I built a production order management system for a multi-brand product company — custom catalog, payment processing, CRM sync, and 322 automated tests.
Building an AI-Powered Order System from Scratch
The Problem
A multi-brand product company needed an order system. They were managing orders across spreadsheets, emails, and a patchwork of tools that didn't talk to each other. Sales reps at trade shows were writing orders on paper. Pricing was inconsistent. Nothing synced to their CRM automatically.
They didn't need a generic e-commerce platform. They needed something purpose-built for how they actually sell — wholesale accounts, tiered pricing, in-person kiosk ordering at trade shows, and a sales team that needed to move fast.

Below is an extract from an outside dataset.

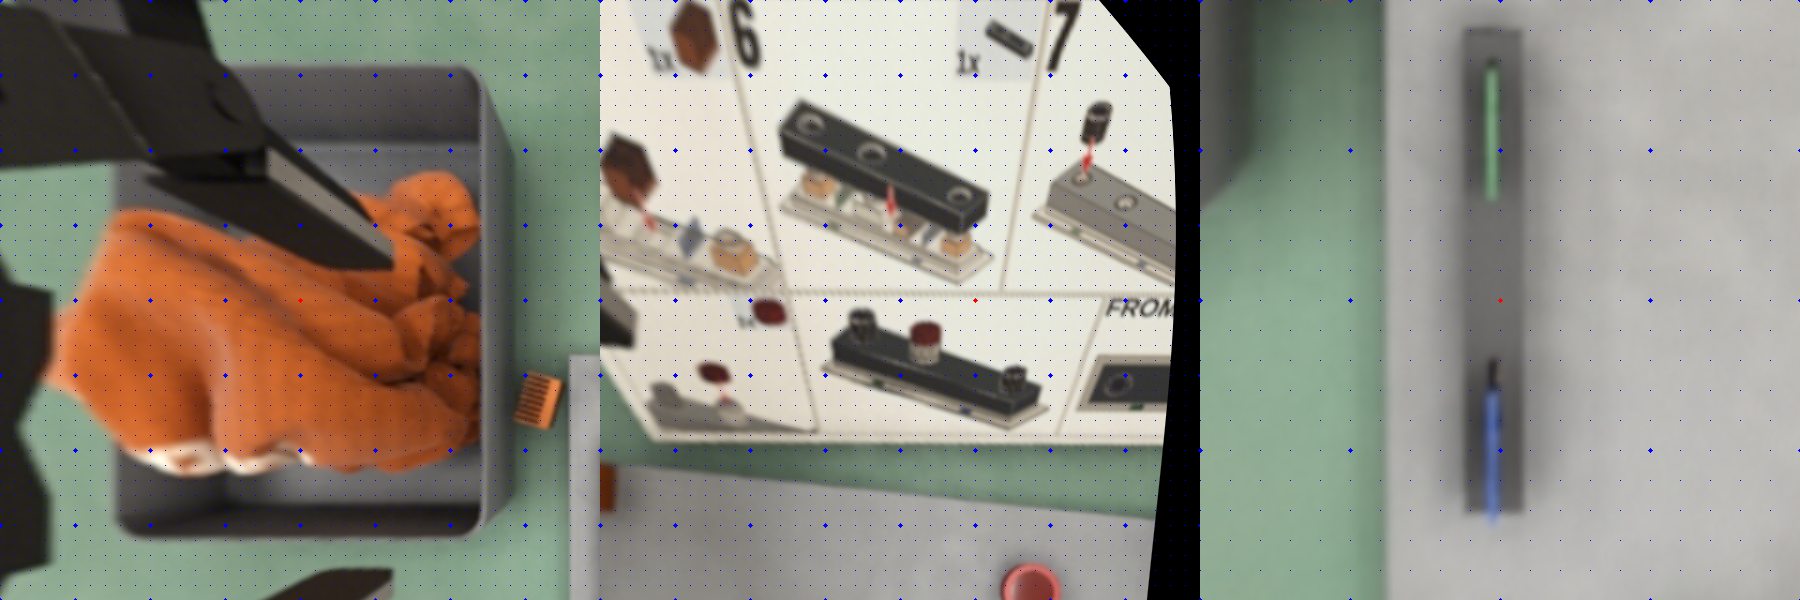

I'd been operating in this space long enough to know that off-the-shelf tools would get them 70% of the way there and then slowly drown them in workarounds for the last 30%. So I built it from scratch.
What I Built
Custom Product Catalog
The catalog system follows a hierarchy: collections, product lines, and product variants. This mirrors how the business actually thinks about their products — not how a database would organize them. A daily sync job automatically upserts catalog data so the product information stays current without manual intervention.
Multi-Tier Pricing
Three pricing tiers: wholesale, sub-distributor, and distributor. Not every product has every tier. The system knows which products support which pricing levels and applies the right price automatically based on the customer's account type. This alone eliminated a category of order errors that was costing the company real money.
Payment Processing
Integrated directly with a merchant payment gateway — not Stripe, not a plug-and-play checkout widget. A real gateway integration with tokenized payments, vault storage for returning customers, and capture-on-fulfillment workflows.
CRM Sync
Every order automatically creates or updates a Salesforce opportunity. Drafts start as "Quoted." Captured orders move to "Closed Won." The sales team never has to double-enter data.
Kiosk Mode
At trade shows, the sales team pulls up the system on a tablet. A streamlined flow: welcome screen, customer lookup or creation, product selection, review, payment, done. No training needed. No paper forms. Orders hit the CRM before the rep walks to the next booth.
The Stack
- Next.js + TypeScript — Full-stack framework with API routes
- Neon Postgres — Serverless database with connection pooling
- Custom Payment Gateway — Direct API integration with tokenization
- Salesforce API — Bi-directional sync for opportunities and accounts
- Vercel — Deployment with edge functions and cron jobs
322 Tests and Why That Matters
The system has 322 automated tests across 20 test files. Analytics, authentication, background jobs, logging, permissions, rate limiting, Salesforce integration, email notifications, payment capture, bulk operations, inventory management, cancellation flows, cart logic, order items, and catalog snapshots.
Every one of those tests exists because I've seen what happens when order systems break in production. A payment captures twice. A price calculates wrong. A CRM sync silently fails and the sales team loses a week of data.
Testing isn't about code coverage percentages. It's about knowing where the bodies are buried and making sure they stay buried.
The Result
The system went live and processed its first order successfully. It's running in production today — not as a prototype, not as an MVP, but as the actual system the team uses to run their business.